Corona-Pflegebonus: Eine Milliarde für Krankenhäuser und Altenpflege geplant
In einem Eckpunktepapier vom Februar hat das Bundesgesundheitsministerium den Corona-Pflegebonus vorgestellt, der für dieses Jahr beschlossen werden soll. Demnach will die Bundesregierung eine Milliarde Euro zu gleichen Teilen zwischen Beschäftigten in der Altenpflege und Pflegekräften in Krankenhäusern aufteilen.
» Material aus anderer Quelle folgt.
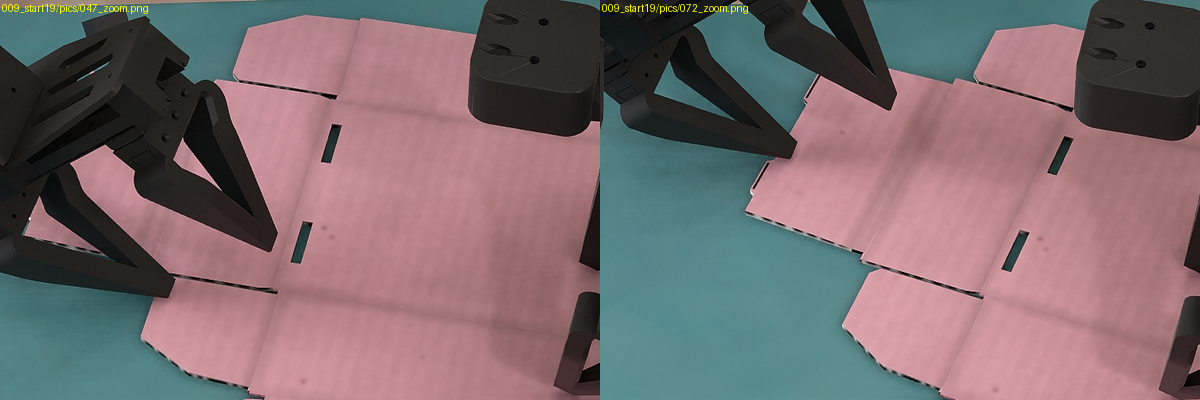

Die 500 Millionen Euro für die Kliniken sollen an Krankenhäuser in Deutschland gehen, die im Jahr 2021 mehr als zehn Covid-Beatmungsfälle behandelt haben. Laut Eckpunktepapier sollen auf diese Weise 837 Krankenhäuser, die rund 95 Prozent aller Corona-Patientinnen und -Patienten versorgten, von der Bonuszahlung profitieren. Die staatlichen Corona-Prämien für die Pflege sollen laut Bundesregierung bis zu einer Höhe von 3.000 Euro steuer- und abgabenfrei sein. Die genaue Höhe der Boni ist noch unklar. Intensivpflegekräfte sollen dabei mehr als 2.000 Euro bekommen, sagte Bundesgesundheitsminister Karl Lauterbach (SPD) am Donnerstag der "Stuttgarter Zeitung".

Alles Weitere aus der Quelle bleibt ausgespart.